A starting point, still to optimize a bit, might be the following (code is in Python). You have the following data (the allPeople list will be clearly created dynamically):

person_1 = ["4-16","18-24"]
person_2 = ["2-14","17-24"]
person_3 = ["6-8","12-20"]
person_4 = ["10-22"]
allPeople = [person_1, person_2, person_3, person_4]

What you might do is to create a list containing all the time slots of the day (i.e. ["0-1", "1-2", "2-3", etc.] as follows:

allTimeSlots = []
for j in range(0,24):
    allTimeSlots.append(str(j) + "-" + str(j+1))

and then create a list called commonFreeSlots, which is made of all the time slots that are inside each person's free time slot collection:

commonFreeSlots = []
for j in range(0,len(allTimeSlots)):
    timeSlotOk = True
    for k in range(0,len(allPeople)):
        person_free_slots = parseSlot(allPeople[k])
        if allTimeSlots[j] not in person_free_slots:
            timeSlotOk = False
            break
    if timeSlotOk:
        commonFreeSlots.append(allTimeSlots[j])

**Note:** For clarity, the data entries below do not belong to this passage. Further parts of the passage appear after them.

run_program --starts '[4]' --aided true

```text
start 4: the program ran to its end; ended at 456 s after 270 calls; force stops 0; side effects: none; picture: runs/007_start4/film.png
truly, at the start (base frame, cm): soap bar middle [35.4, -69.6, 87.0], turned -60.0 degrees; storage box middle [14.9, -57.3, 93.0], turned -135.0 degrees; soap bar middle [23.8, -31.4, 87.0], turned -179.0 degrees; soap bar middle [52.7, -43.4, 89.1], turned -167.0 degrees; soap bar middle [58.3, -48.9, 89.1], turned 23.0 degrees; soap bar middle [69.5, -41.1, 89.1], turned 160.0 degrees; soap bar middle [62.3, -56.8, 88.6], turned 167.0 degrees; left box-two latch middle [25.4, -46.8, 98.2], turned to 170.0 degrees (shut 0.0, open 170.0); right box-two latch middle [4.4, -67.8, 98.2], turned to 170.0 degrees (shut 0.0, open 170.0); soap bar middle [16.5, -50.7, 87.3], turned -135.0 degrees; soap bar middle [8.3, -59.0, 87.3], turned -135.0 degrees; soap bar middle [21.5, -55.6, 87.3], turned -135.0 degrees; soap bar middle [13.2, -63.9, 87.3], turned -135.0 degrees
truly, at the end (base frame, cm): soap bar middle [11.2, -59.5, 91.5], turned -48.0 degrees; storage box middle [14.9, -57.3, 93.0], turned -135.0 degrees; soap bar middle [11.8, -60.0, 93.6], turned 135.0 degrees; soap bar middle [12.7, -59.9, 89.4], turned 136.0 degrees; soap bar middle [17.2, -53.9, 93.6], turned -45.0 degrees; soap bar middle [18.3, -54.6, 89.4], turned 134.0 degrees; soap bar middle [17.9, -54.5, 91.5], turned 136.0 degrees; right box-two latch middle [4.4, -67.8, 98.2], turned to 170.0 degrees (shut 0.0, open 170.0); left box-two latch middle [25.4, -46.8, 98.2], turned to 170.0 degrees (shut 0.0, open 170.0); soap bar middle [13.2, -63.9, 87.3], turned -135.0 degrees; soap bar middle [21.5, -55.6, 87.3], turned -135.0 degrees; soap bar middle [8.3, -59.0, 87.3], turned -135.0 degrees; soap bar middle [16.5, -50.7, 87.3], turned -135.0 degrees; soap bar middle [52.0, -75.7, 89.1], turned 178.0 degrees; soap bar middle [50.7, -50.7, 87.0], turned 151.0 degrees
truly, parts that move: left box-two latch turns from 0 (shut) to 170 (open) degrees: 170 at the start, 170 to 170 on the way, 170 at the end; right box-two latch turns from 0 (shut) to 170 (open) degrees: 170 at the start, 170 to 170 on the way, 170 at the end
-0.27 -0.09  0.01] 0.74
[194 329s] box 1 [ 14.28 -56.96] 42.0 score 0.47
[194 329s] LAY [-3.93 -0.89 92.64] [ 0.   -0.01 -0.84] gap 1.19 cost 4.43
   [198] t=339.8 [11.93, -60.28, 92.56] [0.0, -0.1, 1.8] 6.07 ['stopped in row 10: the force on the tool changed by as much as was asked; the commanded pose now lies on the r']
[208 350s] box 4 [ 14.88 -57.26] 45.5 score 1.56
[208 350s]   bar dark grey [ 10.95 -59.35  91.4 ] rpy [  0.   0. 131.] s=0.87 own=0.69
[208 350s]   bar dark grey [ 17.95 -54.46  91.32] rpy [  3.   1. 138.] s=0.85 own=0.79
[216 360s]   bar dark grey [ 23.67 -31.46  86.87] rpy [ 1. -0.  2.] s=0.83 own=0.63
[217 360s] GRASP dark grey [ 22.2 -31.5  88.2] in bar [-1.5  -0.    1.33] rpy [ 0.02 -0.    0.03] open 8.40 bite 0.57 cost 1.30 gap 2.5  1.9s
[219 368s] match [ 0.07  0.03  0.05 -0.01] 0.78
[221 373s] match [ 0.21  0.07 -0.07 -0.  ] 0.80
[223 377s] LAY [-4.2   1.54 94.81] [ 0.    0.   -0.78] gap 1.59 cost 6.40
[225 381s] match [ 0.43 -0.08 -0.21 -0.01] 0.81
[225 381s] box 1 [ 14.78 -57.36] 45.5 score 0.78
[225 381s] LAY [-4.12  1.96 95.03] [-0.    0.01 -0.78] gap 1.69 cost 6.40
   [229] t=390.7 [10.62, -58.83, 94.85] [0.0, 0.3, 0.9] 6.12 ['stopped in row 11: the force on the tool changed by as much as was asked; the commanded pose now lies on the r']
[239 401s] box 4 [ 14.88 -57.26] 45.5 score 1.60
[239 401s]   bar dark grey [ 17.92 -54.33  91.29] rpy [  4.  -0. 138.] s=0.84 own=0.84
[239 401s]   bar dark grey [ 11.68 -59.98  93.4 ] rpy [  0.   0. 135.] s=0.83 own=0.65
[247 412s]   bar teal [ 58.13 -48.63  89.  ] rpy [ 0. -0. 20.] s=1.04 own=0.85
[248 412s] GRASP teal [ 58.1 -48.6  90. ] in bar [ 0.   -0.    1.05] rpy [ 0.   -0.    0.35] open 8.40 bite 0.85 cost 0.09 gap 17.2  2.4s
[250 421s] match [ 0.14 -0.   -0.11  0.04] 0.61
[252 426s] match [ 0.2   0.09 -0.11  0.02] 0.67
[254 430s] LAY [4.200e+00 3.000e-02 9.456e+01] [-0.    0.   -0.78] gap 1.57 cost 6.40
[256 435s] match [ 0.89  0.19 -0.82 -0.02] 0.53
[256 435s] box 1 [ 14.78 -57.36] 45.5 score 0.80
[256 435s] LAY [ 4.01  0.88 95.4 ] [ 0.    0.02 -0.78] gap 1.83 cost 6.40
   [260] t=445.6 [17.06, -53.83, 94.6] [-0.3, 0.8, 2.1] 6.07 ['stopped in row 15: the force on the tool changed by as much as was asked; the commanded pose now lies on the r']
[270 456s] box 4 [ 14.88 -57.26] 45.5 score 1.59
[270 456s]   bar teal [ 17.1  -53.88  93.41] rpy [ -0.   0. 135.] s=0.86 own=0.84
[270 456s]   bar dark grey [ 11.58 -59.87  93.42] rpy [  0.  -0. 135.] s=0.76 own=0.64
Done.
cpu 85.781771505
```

Please note that the function parseSlot is just taking a list of strings (like "2-14","15-16") and returning a list of hourly time slots (like ["2-3","3-4","4-5" etc.] in order to make it comparable with the hourly time slot list allTimeSlots created above:

def parseSlot(list_of_slots):
    result = []
    for j in range(0,len(list_of_slots)):
        start_time = int(list_of_slots[j].split("-")[0])
        end_time = int(list_of_slots[j].split("-")[1])
        k = 0
        while (start_time + k) < end_time:
            result.append(str(start_time+k) + "-" + str(start_time+k+1))
            k += 1
    return result

If I run the above script, I get the following result:

['12-13', '13-14', '18-19', '19-20']

Of course you will have to still work a bit the output in order to aggregate the hours (and having ['12-14','18-20'] instead of the hourly version), but this should be easier I think.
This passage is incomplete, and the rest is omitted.